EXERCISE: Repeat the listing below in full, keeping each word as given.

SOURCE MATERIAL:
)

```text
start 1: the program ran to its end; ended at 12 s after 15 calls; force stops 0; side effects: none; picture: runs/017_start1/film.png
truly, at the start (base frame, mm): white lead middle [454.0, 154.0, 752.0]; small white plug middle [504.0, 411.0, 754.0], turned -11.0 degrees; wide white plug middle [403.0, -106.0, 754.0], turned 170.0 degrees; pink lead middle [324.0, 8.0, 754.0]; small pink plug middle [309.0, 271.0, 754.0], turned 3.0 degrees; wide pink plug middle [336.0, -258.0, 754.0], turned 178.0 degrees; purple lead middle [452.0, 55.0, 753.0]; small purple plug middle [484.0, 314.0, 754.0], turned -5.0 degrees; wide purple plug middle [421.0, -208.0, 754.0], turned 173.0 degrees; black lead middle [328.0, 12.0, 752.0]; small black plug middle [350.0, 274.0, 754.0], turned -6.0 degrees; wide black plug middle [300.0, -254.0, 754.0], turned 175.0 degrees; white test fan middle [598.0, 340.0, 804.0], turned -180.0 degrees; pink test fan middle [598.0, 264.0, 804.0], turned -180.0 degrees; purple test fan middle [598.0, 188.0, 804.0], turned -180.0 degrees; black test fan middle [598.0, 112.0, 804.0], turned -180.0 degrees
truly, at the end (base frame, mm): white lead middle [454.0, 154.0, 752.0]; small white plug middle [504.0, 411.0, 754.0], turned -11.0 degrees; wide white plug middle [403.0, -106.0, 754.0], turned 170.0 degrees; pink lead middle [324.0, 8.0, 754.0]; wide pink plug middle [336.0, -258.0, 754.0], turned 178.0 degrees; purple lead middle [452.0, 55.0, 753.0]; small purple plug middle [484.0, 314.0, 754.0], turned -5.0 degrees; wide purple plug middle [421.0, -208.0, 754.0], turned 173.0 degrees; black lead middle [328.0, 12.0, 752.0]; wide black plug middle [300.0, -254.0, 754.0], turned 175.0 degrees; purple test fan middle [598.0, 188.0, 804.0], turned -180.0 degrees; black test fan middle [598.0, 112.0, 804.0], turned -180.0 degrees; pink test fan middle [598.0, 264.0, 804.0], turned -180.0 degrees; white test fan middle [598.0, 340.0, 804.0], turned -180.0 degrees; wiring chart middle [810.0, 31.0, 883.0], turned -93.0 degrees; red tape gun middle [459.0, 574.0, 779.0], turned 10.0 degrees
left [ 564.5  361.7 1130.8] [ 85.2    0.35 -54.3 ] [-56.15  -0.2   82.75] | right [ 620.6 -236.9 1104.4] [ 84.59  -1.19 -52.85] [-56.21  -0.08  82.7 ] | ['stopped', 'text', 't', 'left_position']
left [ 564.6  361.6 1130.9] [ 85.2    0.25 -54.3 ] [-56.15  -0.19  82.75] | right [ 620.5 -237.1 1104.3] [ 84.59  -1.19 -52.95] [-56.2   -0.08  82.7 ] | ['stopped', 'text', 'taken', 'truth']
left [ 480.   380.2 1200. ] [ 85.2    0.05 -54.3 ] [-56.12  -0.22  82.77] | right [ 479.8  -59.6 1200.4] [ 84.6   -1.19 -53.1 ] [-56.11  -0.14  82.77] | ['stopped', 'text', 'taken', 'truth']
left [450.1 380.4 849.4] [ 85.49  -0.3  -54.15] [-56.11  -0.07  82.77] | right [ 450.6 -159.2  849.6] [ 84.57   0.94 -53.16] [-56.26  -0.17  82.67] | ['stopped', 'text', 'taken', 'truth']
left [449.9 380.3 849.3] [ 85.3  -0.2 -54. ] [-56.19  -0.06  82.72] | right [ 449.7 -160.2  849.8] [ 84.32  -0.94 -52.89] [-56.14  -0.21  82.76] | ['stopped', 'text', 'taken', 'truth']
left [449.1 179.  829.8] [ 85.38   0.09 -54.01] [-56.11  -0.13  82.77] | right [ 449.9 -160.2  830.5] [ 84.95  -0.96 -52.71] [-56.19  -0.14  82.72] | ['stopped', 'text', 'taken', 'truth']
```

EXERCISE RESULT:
)

```text
start 1: the program ran to its end; ended at 12 s after 15 calls; force stops 0; side effects: none; picture: runs/017_start1/film.png
truly, at the start (base frame, mm): white lead middle [454.0, 154.0, 752.0]; small white plug middle [504.0, 411.0, 754.0], turned -11.0 degrees; wide white plug middle [403.0, -106.0, 754.0], turned 170.0 degrees; pink lead middle [324.0, 8.0, 754.0]; small pink plug middle [309.0, 271.0, 754.0], turned 3.0 degrees; wide pink plug middle [336.0, -258.0, 754.0], turned 178.0 degrees; purple lead middle [452.0, 55.0, 753.0]; small purple plug middle [484.0, 314.0, 754.0], turned -5.0 degrees; wide purple plug middle [421.0, -208.0, 754.0], turned 173.0 degrees; black lead middle [328.0, 12.0, 752.0]; small black plug middle [350.0, 274.0, 754.0], turned -6.0 degrees; wide black plug middle [300.0, -254.0, 754.0], turned 175.0 degrees; white test fan middle [598.0, 340.0, 804.0], turned -180.0 degrees; pink test fan middle [598.0, 264.0, 804.0], turned -180.0 degrees; purple test fan middle [598.0, 188.0, 804.0], turned -180.0 degrees; black test fan middle [598.0, 112.0, 804.0], turned -180.0 degrees
truly, at the end (base frame, mm): white lead middle [454.0, 154.0, 752.0]; small white plug middle [504.0, 411.0, 754.0], turned -11.0 degrees; wide white plug middle [403.0, -106.0, 754.0], turned 170.0 degrees; pink lead middle [324.0, 8.0, 754.0]; wide pink plug middle [336.0, -258.0, 754.0], turned 178.0 degrees; purple lead middle [452.0, 55.0, 753.0]; small purple plug middle [484.0, 314.0, 754.0], turned -5.0 degrees; wide purple plug middle [421.0, -208.0, 754.0], turned 173.0 degrees; black lead middle [328.0, 12.0, 752.0]; wide black plug middle [300.0, -254.0, 754.0], turned 175.0 degrees; purple test fan middle [598.0, 188.0, 804.0], turned -180.0 degrees; black test fan middle [598.0, 112.0, 804.0], turned -180.0 degrees; pink test fan middle [598.0, 264.0, 804.0], turned -180.0 degrees; white test fan middle [598.0, 340.0, 804.0], turned -180.0 degrees; wiring chart middle [810.0, 31.0, 883.0], turned -93.0 degrees; red tape gun middle [459.0, 574.0, 779.0], turned 10.0 degrees
left [ 564.5  361.7 1130.8] [ 85.2    0.35 -54.3 ] [-56.15  -0.2   82.75] | right [ 620.6 -236.9 1104.4] [ 84.59  -1.19 -52.85] [-56.21  -0.08  82.7 ] | ['stopped', 'text', 't', 'left_position']
left [ 564.6  361.6 1130.9] [ 85.2    0.25 -54.3 ] [-56.15  -0.19  82.75] | right [ 620.5 -237.1 1104.3] [ 84.59  -1.19 -52.95] [-56.2   -0.08  82.7 ] | ['stopped', 'text', 'taken', 'truth']
left [ 480.   380.2 1200. ] [ 85.2    0.05 -54.3 ] [-56.12  -0.22  82.77] | right [ 479.8  -59.6 1200.4] [ 84.6   -1.19 -53.1 ] [-56.11  -0.14  82.77] | ['stopped', 'text', 'taken', 'truth']
left [450.1 380.4 849.4] [ 85.49  -0.3  -54.15] [-56.11  -0.07  82.77] | right [ 450.6 -159.2  849.6] [ 84.57   0.94 -53.16] [-56.26  -0.17  82.67] | ['stopped', 'text', 'taken', 'truth']
left [449.9 380.3 849.3] [ 85.3  -0.2 -54. ] [-56.19  -0.06  82.72] | right [ 449.7 -160.2  849.8] [ 84.32  -0.94 -52.89] [-56.14  -0.21  82.76] | ['stopped', 'text', 'taken', 'truth']
left [449.1 179.  829.8] [ 85.38   0.09 -54.01] [-56.11  -0.13  82.77] | right [ 449.9 -160.2  830.5] [ 84.95  -0.96 -52.71] [-56.19  -0.14  82.72] | ['stopped', 'text', 'taken', 'truth']
```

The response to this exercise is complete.